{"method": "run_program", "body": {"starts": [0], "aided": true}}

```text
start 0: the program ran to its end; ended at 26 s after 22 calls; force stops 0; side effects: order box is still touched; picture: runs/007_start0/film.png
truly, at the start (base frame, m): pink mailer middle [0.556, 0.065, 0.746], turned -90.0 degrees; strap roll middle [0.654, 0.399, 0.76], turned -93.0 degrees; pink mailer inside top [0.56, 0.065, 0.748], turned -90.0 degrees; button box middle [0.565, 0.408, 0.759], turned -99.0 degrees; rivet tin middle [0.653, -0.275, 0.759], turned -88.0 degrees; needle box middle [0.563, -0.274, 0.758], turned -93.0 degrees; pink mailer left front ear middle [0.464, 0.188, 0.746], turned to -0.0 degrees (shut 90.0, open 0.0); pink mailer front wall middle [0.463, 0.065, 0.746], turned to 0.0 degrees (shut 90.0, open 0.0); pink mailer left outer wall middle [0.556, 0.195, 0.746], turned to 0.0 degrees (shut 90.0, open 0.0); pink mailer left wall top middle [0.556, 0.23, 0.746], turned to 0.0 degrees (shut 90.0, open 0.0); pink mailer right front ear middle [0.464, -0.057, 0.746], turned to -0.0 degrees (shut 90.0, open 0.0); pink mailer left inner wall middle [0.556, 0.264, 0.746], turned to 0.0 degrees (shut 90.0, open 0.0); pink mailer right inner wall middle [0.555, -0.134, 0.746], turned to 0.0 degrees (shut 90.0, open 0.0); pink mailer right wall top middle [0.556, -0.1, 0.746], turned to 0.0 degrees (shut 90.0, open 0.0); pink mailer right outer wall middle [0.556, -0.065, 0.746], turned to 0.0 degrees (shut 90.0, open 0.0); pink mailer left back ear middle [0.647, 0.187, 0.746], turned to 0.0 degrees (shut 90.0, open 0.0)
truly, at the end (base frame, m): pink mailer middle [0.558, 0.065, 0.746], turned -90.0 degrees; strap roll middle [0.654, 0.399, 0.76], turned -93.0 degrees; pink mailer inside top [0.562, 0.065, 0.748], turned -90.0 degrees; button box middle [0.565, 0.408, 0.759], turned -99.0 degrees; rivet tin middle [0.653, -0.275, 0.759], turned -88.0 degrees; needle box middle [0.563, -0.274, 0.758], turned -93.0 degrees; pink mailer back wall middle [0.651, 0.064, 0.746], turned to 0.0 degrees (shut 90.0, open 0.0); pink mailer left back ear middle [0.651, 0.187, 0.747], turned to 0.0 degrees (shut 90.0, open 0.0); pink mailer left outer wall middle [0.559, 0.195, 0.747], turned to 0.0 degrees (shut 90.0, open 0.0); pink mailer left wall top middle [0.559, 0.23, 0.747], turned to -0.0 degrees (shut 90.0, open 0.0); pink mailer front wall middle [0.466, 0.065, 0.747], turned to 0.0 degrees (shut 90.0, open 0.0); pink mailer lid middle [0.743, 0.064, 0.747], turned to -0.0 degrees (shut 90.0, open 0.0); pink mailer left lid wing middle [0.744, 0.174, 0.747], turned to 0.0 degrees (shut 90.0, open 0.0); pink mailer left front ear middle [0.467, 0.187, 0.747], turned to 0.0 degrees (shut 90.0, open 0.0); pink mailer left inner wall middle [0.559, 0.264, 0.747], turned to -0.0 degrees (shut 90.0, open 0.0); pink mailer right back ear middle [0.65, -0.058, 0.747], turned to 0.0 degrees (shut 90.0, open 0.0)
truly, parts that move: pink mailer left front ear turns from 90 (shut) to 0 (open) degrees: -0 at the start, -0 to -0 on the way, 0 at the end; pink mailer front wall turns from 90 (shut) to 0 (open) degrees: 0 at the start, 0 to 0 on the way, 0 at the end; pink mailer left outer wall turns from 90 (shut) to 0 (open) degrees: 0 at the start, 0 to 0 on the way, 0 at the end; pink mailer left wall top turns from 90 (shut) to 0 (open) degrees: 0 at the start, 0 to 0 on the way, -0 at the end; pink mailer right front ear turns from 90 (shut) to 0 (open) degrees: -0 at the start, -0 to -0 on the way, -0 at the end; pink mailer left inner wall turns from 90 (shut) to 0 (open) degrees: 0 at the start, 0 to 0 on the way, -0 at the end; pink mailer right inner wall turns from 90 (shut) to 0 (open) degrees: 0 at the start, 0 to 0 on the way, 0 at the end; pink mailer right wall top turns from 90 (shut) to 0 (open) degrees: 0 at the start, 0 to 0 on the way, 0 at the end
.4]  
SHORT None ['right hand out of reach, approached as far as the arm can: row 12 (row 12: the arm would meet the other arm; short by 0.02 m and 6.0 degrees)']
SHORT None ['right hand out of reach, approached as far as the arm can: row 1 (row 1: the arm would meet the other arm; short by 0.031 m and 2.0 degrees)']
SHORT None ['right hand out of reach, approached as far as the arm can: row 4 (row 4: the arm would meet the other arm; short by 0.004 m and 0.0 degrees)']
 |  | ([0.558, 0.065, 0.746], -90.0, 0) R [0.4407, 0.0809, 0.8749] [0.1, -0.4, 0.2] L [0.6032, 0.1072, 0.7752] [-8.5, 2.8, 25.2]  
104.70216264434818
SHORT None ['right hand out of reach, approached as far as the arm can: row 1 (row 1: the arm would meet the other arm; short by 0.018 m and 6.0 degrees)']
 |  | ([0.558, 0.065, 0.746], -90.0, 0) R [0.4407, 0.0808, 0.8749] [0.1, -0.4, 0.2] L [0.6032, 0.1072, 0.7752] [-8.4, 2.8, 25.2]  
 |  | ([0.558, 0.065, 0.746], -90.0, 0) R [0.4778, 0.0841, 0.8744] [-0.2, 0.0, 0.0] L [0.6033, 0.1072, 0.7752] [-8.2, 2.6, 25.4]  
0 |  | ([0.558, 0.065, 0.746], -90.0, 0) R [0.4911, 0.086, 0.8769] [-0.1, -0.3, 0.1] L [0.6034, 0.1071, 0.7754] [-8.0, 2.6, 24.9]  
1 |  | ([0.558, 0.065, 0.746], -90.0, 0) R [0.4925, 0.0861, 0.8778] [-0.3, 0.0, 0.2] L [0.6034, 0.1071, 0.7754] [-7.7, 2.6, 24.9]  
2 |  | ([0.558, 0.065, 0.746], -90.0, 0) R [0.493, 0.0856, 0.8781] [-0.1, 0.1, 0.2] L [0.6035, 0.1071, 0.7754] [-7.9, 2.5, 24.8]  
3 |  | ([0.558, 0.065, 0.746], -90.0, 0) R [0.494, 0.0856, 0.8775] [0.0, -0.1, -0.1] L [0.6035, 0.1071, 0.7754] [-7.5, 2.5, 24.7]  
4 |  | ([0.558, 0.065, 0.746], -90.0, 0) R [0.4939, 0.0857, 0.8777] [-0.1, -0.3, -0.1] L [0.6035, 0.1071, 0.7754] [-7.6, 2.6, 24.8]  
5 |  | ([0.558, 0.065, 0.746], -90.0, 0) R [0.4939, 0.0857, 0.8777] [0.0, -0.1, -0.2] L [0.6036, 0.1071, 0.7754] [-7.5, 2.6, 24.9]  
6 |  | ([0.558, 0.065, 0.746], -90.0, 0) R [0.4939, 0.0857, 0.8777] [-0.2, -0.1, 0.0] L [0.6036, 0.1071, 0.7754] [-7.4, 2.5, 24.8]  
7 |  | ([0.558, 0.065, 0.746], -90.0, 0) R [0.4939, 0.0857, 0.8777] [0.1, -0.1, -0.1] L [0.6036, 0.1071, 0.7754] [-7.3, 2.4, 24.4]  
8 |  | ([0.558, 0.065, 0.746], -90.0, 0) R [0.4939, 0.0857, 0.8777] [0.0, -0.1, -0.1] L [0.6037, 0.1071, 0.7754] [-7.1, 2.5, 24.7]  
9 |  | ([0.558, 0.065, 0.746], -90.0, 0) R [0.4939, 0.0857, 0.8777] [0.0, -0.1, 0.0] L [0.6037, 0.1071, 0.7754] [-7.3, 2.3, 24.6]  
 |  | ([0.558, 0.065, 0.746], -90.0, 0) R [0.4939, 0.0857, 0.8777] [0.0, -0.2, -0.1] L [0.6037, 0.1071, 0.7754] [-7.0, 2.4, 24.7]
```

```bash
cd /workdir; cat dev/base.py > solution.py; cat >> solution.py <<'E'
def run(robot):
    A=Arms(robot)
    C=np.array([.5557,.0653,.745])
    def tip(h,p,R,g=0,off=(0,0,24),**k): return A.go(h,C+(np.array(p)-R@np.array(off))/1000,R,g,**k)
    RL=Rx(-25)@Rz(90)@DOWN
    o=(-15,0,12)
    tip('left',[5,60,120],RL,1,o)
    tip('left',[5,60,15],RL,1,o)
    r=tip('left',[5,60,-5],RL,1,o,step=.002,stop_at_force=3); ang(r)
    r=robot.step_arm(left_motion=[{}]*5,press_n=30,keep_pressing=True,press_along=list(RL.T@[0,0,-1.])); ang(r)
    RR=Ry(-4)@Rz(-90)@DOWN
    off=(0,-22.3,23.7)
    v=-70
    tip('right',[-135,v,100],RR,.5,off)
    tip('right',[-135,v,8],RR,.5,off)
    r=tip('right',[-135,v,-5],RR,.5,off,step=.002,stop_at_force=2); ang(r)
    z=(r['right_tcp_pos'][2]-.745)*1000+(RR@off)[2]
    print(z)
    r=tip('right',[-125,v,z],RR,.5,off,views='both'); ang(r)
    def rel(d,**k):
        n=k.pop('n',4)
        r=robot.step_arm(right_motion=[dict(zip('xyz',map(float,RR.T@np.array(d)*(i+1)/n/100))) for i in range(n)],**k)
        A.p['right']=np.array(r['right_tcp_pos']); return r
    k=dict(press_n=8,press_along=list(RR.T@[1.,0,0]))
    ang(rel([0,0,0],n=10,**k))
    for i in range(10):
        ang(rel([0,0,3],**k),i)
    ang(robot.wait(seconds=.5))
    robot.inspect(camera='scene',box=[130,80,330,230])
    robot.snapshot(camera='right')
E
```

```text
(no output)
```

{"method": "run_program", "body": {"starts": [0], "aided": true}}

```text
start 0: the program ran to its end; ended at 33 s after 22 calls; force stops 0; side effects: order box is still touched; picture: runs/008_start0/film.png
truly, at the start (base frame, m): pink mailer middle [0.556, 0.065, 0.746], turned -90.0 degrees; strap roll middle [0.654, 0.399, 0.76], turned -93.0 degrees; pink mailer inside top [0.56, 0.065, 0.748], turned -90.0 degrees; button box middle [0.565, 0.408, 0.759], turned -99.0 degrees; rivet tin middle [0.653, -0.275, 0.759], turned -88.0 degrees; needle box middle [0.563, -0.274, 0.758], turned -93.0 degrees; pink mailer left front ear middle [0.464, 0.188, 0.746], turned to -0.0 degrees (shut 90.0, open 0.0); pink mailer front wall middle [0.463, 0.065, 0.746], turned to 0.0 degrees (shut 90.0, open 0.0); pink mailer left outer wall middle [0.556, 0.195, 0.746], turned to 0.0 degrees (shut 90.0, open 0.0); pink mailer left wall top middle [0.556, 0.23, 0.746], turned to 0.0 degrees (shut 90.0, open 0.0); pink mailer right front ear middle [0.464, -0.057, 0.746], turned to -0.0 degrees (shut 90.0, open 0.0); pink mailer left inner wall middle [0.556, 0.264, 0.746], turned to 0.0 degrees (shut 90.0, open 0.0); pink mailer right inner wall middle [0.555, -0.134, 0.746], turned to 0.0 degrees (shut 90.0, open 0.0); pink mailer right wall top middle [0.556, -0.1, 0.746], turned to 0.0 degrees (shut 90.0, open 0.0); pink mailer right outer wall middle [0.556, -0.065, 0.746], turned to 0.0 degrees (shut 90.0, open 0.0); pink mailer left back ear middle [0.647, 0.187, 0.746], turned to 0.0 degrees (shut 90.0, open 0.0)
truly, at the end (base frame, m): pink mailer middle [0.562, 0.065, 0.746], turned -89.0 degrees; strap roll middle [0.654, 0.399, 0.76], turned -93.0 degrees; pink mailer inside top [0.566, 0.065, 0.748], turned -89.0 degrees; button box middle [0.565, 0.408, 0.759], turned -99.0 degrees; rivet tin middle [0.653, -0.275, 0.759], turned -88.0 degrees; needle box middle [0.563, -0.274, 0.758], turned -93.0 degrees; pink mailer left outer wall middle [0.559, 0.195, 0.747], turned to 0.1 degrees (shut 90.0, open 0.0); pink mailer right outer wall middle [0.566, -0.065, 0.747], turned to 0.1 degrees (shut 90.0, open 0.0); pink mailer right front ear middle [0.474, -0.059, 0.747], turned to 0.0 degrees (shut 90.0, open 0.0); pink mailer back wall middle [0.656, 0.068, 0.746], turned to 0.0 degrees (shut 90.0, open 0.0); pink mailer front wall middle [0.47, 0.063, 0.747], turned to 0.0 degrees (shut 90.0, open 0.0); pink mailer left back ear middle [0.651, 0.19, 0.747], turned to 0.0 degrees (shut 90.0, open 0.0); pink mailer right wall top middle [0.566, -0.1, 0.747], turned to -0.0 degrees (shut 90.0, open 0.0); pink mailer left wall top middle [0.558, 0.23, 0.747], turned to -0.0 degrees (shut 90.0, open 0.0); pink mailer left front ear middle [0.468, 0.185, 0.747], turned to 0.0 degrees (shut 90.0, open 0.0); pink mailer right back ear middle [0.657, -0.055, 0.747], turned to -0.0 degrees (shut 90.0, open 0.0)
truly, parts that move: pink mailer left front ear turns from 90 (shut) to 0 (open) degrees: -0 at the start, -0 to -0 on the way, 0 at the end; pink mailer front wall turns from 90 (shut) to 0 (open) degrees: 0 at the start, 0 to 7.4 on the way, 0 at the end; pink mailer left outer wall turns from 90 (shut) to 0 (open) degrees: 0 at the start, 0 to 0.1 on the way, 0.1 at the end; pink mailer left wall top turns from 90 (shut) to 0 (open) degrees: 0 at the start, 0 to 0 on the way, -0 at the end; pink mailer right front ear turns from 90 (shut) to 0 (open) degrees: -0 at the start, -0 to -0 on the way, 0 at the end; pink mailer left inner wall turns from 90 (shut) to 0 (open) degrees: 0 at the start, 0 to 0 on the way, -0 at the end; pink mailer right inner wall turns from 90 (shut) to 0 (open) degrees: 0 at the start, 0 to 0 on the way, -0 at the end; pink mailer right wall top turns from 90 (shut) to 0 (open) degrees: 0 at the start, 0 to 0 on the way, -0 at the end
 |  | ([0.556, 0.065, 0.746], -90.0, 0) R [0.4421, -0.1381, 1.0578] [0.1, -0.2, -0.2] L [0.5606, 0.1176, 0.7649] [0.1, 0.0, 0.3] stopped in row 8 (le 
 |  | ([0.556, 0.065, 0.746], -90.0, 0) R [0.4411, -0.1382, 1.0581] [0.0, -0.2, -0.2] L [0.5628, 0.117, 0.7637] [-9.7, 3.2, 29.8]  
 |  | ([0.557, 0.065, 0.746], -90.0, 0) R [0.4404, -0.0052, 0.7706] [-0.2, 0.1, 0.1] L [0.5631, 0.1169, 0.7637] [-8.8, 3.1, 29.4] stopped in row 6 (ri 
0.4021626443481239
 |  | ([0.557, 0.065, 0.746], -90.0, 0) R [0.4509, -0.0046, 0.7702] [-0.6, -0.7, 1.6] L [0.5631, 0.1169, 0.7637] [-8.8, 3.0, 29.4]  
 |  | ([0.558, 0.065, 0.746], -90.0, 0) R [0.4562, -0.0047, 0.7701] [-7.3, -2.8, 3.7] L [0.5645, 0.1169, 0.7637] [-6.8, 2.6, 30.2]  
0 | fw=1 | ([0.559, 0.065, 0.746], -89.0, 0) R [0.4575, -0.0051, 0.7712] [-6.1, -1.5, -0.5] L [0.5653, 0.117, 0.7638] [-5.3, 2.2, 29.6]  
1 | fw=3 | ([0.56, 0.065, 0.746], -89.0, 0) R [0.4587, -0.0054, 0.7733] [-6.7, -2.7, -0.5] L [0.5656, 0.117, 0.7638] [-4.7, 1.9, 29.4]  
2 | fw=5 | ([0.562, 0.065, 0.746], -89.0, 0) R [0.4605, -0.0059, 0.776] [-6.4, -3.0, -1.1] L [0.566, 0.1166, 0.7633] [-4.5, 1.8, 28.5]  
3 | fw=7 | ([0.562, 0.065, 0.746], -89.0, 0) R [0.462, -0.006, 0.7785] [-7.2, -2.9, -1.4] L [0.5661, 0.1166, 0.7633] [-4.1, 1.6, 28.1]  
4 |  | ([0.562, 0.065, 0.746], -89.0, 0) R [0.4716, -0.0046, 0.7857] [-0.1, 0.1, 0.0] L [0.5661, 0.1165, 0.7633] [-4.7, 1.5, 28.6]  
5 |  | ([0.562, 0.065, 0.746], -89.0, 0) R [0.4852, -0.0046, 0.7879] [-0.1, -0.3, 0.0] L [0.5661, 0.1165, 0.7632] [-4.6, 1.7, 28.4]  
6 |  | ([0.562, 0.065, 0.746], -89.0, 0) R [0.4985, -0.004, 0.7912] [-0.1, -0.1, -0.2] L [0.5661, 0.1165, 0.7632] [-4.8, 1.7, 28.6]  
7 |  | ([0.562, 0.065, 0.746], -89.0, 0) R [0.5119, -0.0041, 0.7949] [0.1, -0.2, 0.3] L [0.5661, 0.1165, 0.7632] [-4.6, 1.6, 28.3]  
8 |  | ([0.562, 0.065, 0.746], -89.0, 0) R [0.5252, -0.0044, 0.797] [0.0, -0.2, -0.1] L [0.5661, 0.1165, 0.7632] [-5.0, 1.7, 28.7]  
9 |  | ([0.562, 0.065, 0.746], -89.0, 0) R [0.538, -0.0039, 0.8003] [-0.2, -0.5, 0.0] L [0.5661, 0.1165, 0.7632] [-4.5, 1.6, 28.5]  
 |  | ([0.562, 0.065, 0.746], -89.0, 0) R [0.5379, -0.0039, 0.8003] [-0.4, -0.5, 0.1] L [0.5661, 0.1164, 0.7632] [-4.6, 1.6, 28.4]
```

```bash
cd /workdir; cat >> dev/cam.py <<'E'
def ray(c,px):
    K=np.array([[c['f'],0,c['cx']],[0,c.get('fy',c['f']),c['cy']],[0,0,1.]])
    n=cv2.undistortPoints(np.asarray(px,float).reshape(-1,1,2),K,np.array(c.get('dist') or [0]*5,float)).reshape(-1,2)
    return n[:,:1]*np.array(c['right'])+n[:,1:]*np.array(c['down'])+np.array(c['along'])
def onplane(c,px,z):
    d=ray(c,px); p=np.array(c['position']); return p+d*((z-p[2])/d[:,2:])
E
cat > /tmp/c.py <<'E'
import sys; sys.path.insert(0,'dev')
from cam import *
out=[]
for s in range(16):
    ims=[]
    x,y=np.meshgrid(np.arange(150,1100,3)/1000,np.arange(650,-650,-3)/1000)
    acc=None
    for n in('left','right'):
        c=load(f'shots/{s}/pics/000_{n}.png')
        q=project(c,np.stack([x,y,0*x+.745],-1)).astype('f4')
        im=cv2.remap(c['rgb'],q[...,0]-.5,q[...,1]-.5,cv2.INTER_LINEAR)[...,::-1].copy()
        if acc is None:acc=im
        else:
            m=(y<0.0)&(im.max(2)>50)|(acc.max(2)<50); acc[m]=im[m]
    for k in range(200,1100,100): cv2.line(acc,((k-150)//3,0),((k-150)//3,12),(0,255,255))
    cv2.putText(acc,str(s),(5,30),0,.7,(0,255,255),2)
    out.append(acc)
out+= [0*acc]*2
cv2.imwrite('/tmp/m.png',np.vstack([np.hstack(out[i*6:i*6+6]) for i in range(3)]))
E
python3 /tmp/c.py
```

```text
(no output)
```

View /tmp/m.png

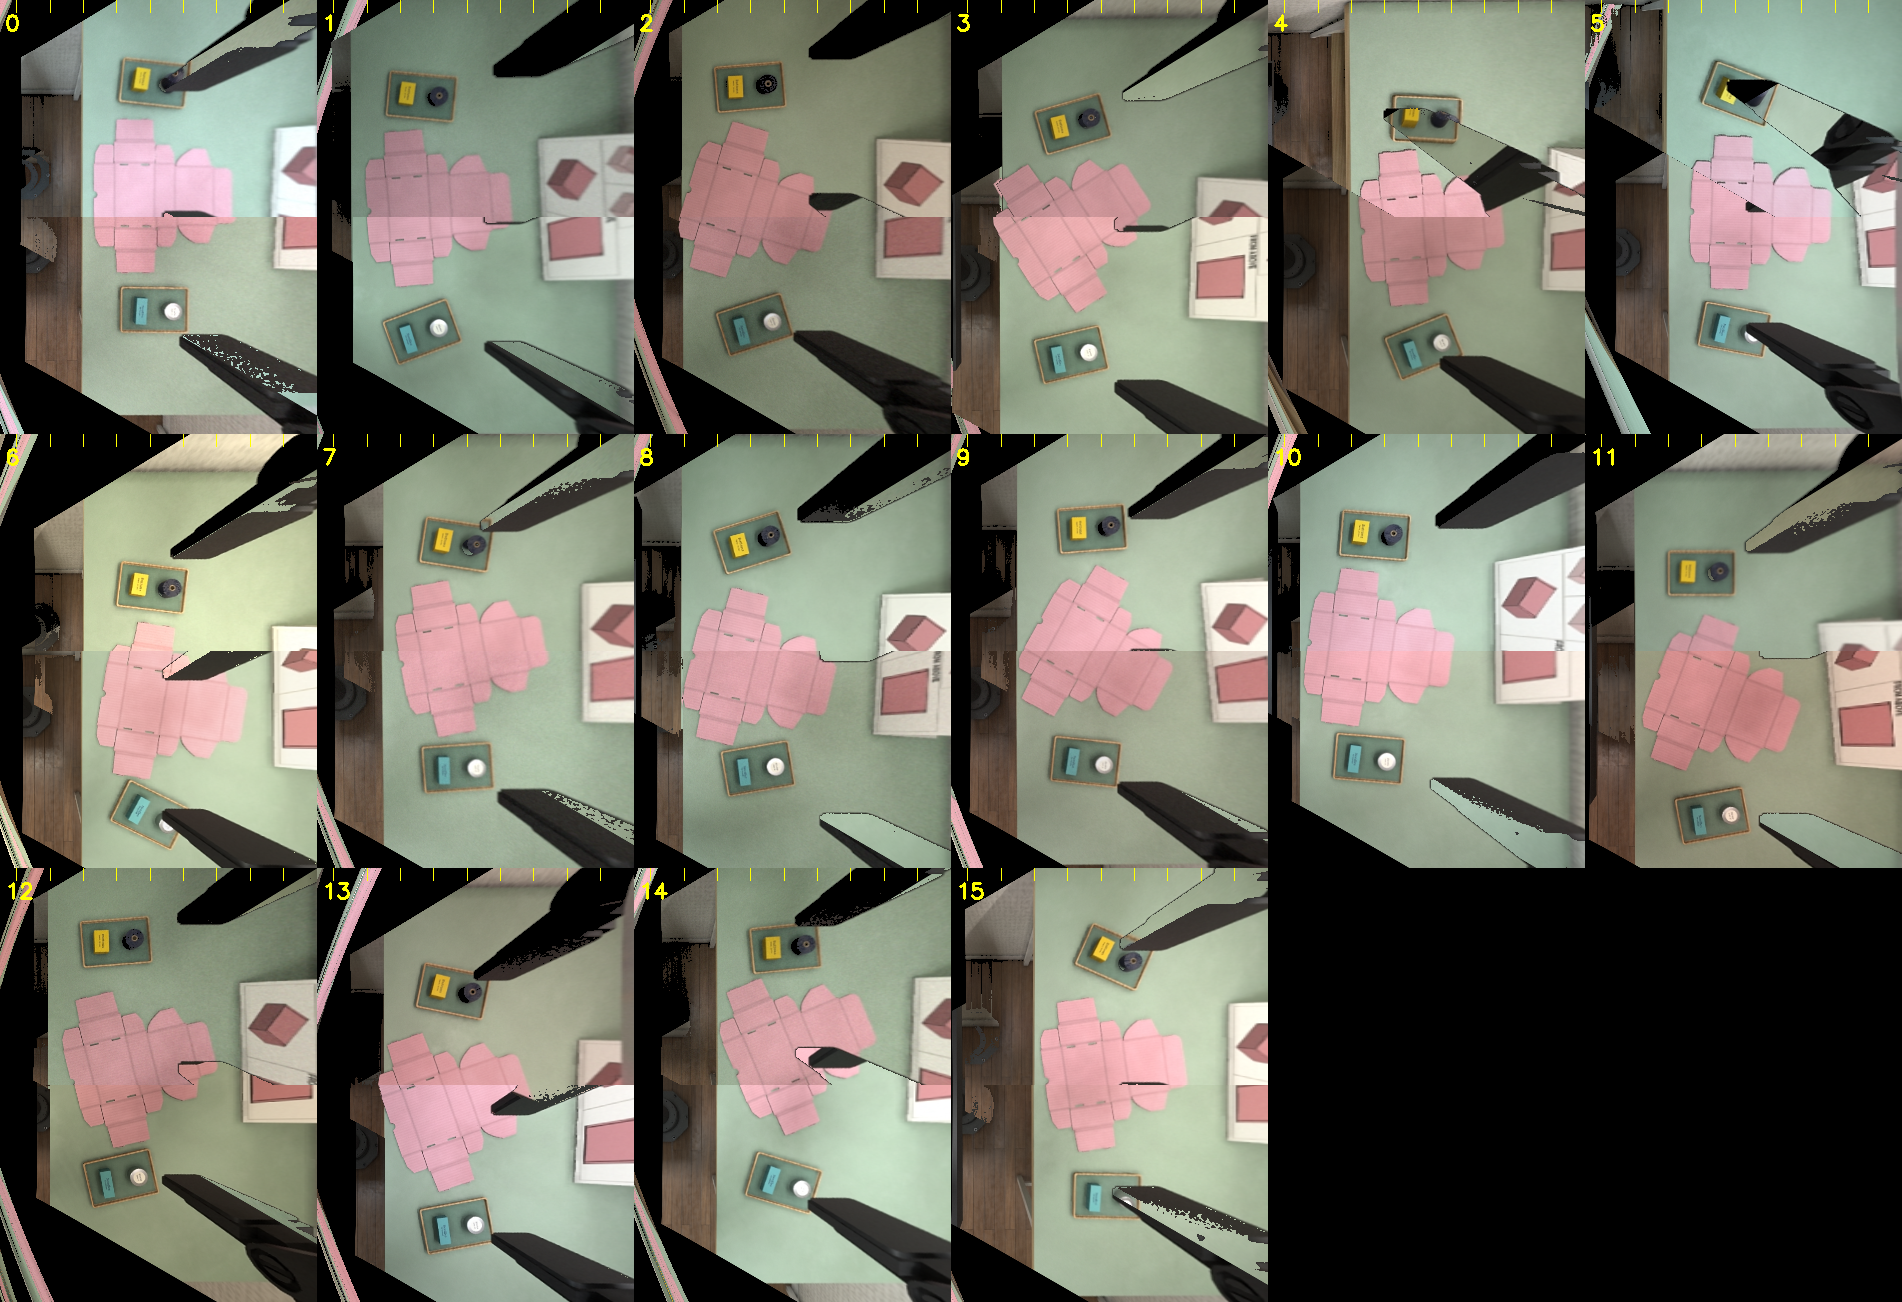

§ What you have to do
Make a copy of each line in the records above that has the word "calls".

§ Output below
start 0: the program ran to its end; ended at 26 s after 22 calls; force stops 0; side effects: order box is still touched; picture: runs/007_start0/film.png
start 0: the program ran to its end; ended at 33 s after 22 calls; force stops 0; side effects: order box is still touched; picture: runs/008_start0/film.png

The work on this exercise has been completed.